This quote by Cynthia Ocelli so beautifully describes this,

“For a seed to achieve it’s greatest expression, it must come completely undone.

The shell cracks, it’s insides come out and everything changes.

To someone who doesn’t understand growth, it would look like complete destruction.”

— Cynthia Ocelli

After sharing this quote with a friend recently, she replied with this from Pat Barker,

Transformation consists almost entirely of decay.

— Pat Barker

So what use to be very black & white, has now opened up my view to seeing the world around me as this big, beautiful, expansive, full spectrum of color and possibility, and it is about keeping my heart and mind open to new ideas and learning.

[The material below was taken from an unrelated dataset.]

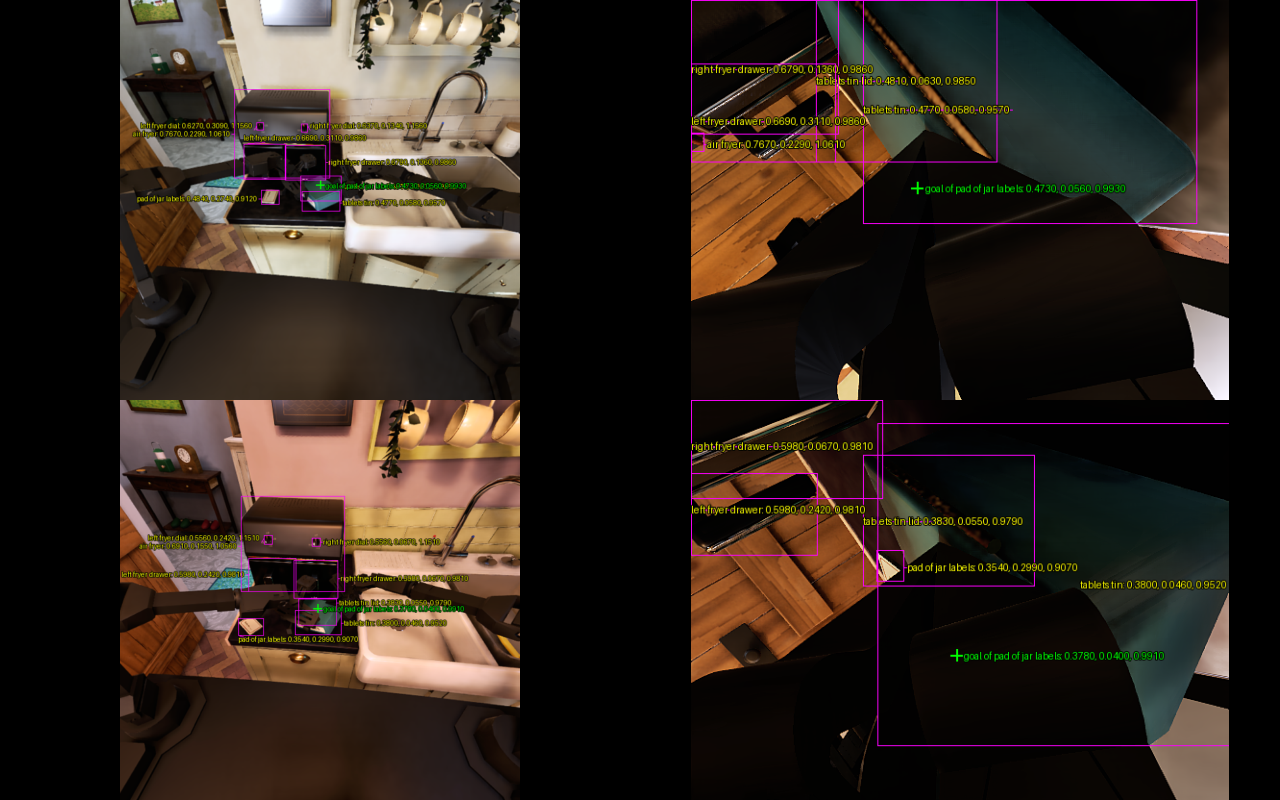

Reminds me of the ‘Empty Your Cup’ conversation, I’m pretty sure this was discussed on an ALSSI episode, maybe early in season 1.
The moral of the lesson is pretty simple: By the time of adulthood, our heads are already filled with so much information and our world-view has become fixed. This hinders us from learning and gaining new knowledge.

So it becomes necessary for us to empty our cup, to make room for new information.

I have come to a place of peace with the idea that many things for me are just *un-knowable*.

* So this is how I would describe my experience with Faith:   

Faith exists in possibilities, not certainties.

Faith is what we choose to do in the absence of certainty.

True faith is the ability to act in the presence of doubt.

And so, for me,

True faith is a recognition that I don’t know.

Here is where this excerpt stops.